In May, the Centers for Medicare and Medicaid Services (CMS) issued a Final Rule which revises the Medicare Advantage (Part C) program and the Medicare Prescription Drug Benefit (Part D) program regulations to implement changes related to marketing and communications, past performance, Star Ratings, network adequacy, medical loss ratio reporting, special requirements during disasters or public emergencies, and pharmacy price concessions.
While this final rule creates several new requirements for Medicare Advantage and Part D, the most displeasing of these are the new marketing and communications requirements. CMS has stated that it received a significant increase (over 15,000 complaints in 2020, which more than doubled in 2021 to 39,000) in beneficiary complaints regarding the marketing activities of Third-Party Marketing Organizations (TPMOs) who sell Medicare Advantage and Part D products.
The new rule affirms that Medicare Advantage plans and Part D sponsors are responsible for TPMO activities associated with the selling of those plans, and requires that:
- Contracts between TMPO and Plan, or TPMP and Plan’s FDR must ensure that the TPMO:
- Disclose to the MA organization any subcontracted relationships used for marketing, lead generation, and enrollment
- Record all calls with beneficiaries in their entirety, including the enrollment process
- Report to plans monthly any staff disciplinary actions or violations of any requirements that apply to the MA plan associated with beneficiary interaction with the plan
- When conducting lead-generation activities (directly or indirectly) for an MA organization, TMPOs must disclose to a beneficiary that their information will be provided to the licensed agent for future contact and that the agent can enroll them into the new plan. This disclosure must be provided as follows:
- (A) Verbally when communicating with beneficiary through telephone
- (B) In writing when communicating with a beneficiary through mail or other paper
- (C) Electronically when communicating with a beneficiary through email, online chat, or other electronic messaging platform
The rule also adds a requirement that Medicare Advantage and Part D plans create a multi-language insert that will inform the reader of available interpreter services in the top fifteen languages used in the United States and includes new parameters and requirements governing dually-eligible special needs plans, medical loss ratio transparency, and pharmacy price concessions.
Additionally, this rule codifies previous technical guidance included in the Managed Care Marketing Guidelines regarding:
- Technical standards for issuing ID cards, disclaimers regarding pharmacy access, and preferred cost-sharing policy
- Requirements for specific website content
NAIFA has received a great deal of input on this rule. In particular, we have fielded a number of complaints regarding the requirement for all phone calls with beneficiaries. This requirement applies to all agents who enroll beneficiaries into new plans, whether they are new or existing clients. CMS is interpreting this rule as applying to agents who are walking their clients through online applications as well.
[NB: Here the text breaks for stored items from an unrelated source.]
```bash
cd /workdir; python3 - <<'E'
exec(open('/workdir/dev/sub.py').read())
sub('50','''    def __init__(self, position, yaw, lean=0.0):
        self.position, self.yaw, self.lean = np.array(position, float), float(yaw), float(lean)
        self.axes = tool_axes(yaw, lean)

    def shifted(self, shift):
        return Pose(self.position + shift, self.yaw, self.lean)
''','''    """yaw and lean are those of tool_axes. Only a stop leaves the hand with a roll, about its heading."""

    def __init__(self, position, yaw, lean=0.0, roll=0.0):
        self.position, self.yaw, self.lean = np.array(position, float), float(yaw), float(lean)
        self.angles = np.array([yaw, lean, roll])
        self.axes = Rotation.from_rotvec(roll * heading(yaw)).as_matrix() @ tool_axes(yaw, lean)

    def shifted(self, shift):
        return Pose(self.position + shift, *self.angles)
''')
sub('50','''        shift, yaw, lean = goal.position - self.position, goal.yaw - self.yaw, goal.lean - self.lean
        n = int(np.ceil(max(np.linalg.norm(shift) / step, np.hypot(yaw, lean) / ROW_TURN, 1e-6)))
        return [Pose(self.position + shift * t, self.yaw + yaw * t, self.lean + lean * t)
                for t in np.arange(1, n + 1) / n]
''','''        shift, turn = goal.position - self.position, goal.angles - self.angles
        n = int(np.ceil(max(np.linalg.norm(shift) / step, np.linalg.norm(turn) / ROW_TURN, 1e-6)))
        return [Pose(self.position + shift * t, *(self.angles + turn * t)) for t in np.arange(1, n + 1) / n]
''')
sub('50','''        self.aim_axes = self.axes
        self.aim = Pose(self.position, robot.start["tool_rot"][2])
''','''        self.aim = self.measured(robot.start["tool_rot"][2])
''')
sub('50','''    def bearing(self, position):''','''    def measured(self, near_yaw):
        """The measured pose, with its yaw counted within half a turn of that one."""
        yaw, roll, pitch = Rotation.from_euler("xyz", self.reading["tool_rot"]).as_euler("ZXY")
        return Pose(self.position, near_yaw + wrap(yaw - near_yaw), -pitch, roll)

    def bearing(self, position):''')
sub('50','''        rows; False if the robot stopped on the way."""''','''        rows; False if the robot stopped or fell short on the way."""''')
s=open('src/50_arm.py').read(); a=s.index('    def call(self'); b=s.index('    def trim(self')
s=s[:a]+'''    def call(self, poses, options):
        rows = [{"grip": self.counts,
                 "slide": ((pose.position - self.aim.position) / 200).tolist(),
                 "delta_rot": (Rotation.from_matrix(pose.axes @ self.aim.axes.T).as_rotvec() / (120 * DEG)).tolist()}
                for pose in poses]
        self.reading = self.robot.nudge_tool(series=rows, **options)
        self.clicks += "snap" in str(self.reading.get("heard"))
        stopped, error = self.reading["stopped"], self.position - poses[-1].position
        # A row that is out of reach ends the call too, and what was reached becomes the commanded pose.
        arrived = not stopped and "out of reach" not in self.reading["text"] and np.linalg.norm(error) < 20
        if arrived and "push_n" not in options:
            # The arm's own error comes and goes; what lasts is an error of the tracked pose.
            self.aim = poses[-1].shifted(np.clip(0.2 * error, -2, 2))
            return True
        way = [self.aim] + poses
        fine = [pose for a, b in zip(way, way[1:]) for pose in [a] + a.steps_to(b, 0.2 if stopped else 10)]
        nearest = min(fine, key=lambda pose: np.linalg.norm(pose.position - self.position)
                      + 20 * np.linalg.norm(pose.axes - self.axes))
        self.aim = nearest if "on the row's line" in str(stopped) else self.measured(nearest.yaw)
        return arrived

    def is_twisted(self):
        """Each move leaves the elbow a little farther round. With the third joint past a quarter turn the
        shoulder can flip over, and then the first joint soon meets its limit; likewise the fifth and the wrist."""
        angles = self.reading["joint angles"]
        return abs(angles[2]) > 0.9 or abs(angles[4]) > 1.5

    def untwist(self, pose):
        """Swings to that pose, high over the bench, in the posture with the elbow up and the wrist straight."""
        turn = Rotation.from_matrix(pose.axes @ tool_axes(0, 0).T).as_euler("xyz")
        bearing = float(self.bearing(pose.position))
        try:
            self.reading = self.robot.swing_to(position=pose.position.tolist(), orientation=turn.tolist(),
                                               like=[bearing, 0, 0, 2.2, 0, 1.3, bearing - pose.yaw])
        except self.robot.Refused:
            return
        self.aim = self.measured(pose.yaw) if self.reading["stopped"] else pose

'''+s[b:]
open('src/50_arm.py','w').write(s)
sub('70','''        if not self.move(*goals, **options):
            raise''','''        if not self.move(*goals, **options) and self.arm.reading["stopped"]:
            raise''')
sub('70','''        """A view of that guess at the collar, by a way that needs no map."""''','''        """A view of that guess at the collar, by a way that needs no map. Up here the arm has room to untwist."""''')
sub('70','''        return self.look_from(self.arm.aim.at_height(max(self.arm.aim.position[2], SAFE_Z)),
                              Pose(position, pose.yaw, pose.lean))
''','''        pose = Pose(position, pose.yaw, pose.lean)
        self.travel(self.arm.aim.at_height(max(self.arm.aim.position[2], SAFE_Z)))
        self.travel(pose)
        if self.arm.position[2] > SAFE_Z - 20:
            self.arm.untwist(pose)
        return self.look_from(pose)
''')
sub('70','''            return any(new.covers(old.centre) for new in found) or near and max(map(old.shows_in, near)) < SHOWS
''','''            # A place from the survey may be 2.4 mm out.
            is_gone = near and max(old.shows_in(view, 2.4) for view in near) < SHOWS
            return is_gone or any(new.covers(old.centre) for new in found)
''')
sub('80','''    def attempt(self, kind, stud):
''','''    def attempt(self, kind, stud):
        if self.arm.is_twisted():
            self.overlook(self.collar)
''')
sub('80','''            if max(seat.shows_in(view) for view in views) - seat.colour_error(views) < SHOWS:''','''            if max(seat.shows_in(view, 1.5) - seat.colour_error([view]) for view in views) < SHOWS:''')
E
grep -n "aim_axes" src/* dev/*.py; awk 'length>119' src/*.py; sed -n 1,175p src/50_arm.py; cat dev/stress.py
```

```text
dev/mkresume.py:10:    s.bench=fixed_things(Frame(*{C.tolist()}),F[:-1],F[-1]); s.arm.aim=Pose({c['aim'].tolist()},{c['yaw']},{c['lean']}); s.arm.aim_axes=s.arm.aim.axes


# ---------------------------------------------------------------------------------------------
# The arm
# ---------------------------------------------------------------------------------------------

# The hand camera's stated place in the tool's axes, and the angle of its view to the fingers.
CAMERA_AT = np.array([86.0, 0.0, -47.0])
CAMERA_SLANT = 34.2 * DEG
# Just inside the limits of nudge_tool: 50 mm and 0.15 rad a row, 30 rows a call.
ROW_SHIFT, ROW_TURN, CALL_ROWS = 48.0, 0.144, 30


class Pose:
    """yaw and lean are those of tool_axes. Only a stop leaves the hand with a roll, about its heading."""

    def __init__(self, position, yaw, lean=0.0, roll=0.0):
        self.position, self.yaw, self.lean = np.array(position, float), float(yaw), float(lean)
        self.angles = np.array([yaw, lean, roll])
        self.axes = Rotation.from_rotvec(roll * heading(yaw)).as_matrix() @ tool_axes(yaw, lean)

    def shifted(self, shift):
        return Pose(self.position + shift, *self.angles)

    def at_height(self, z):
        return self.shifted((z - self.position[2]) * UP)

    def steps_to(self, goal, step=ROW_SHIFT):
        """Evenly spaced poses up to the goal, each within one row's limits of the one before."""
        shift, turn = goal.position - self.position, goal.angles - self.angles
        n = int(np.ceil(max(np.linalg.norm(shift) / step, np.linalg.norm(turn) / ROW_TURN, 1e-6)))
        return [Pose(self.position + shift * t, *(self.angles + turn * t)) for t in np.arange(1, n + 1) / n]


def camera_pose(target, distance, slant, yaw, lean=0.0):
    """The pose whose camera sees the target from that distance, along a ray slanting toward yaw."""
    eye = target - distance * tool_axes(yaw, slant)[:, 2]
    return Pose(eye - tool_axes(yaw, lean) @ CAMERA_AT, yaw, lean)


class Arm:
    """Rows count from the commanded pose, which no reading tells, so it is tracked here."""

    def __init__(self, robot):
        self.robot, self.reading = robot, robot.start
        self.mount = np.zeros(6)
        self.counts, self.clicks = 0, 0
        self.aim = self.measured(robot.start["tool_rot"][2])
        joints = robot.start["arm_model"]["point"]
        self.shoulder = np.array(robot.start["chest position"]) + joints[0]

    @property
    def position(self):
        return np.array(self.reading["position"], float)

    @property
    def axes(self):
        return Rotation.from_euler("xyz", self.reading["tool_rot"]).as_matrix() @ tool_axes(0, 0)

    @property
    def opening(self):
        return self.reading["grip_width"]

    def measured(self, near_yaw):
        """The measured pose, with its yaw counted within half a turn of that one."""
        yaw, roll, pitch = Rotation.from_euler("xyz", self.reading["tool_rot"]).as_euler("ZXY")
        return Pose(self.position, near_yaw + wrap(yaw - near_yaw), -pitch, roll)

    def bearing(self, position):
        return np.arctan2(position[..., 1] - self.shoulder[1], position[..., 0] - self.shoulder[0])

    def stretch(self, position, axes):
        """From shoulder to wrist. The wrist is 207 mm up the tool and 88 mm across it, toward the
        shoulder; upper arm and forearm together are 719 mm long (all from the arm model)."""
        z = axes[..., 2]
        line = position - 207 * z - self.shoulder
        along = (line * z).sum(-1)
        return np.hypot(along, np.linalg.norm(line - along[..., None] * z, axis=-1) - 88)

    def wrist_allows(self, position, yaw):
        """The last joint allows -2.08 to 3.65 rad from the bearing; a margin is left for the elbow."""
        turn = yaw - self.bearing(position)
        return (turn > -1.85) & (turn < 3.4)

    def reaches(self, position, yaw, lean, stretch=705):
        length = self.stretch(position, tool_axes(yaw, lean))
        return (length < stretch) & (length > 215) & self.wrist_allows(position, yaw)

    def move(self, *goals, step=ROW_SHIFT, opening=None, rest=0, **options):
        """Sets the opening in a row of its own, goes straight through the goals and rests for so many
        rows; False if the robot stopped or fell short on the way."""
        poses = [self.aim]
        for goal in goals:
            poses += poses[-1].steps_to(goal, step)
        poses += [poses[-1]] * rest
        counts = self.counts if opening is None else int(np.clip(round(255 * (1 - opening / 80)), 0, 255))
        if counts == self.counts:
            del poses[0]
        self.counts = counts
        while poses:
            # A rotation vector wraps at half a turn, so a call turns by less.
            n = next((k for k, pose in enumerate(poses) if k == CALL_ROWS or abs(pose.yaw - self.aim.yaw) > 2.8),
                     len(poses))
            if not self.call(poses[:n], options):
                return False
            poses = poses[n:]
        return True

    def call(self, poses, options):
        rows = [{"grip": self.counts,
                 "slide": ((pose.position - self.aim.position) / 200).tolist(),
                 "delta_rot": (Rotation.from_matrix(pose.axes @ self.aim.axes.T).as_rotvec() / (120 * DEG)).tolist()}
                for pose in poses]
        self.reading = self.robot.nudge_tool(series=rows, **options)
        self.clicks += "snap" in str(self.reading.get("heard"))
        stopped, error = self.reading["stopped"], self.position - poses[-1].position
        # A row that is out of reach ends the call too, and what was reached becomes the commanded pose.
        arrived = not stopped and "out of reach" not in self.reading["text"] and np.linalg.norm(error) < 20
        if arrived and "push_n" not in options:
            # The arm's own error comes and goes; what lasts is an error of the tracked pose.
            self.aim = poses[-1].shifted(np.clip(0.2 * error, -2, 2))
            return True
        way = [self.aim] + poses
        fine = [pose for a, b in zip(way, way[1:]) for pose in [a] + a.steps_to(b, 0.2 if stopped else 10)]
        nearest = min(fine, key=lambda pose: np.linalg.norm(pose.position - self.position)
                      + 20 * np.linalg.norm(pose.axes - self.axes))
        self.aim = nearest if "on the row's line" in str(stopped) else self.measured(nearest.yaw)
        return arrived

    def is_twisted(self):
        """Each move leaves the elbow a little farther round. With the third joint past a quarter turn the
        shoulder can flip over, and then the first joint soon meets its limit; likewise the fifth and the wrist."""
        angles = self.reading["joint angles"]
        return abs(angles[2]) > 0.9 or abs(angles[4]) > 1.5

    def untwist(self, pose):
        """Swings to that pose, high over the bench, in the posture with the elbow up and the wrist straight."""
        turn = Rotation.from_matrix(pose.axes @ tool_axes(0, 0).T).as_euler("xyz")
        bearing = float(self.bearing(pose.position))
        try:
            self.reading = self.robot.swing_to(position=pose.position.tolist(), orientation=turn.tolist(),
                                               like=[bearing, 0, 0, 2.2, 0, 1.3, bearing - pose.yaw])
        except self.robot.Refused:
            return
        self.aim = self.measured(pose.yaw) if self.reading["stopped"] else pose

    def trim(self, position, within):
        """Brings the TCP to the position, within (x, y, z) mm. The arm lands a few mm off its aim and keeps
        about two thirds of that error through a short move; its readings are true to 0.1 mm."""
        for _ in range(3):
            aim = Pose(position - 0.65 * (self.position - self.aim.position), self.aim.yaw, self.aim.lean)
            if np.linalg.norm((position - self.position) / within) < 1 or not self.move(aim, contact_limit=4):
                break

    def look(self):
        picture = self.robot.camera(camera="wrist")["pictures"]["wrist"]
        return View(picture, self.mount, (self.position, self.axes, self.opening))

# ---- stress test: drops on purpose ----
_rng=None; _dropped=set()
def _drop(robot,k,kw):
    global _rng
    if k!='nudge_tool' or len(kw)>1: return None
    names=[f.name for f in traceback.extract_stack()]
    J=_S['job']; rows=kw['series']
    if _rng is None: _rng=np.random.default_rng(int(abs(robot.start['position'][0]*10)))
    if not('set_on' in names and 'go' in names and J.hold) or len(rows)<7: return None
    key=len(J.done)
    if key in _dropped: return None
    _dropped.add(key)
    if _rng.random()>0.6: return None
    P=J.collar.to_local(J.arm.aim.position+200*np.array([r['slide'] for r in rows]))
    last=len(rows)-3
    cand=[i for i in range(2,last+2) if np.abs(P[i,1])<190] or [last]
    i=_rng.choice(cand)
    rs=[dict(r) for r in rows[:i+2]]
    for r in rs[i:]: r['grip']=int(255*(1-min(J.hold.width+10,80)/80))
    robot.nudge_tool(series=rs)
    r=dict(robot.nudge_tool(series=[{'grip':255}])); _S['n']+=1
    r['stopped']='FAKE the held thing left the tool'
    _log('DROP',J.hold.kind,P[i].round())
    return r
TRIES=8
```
On balance, beneficiary dissatisfaction is not with their agent of record, but with the call centers that solicit beneficiaries to switch plans that may not meet their needs. NAIFA believes that calls with existing clients should be exempt from this requirement. To that end, we have been in contact with CMS and, recently, sent a letter to CMS Administrator Chiquita Brooks-LaSure requesting an exemption for agents working with existing clients.
NAIFA, along with our industry partners, will continue to press this issue with CMS and will provide updates as necessary.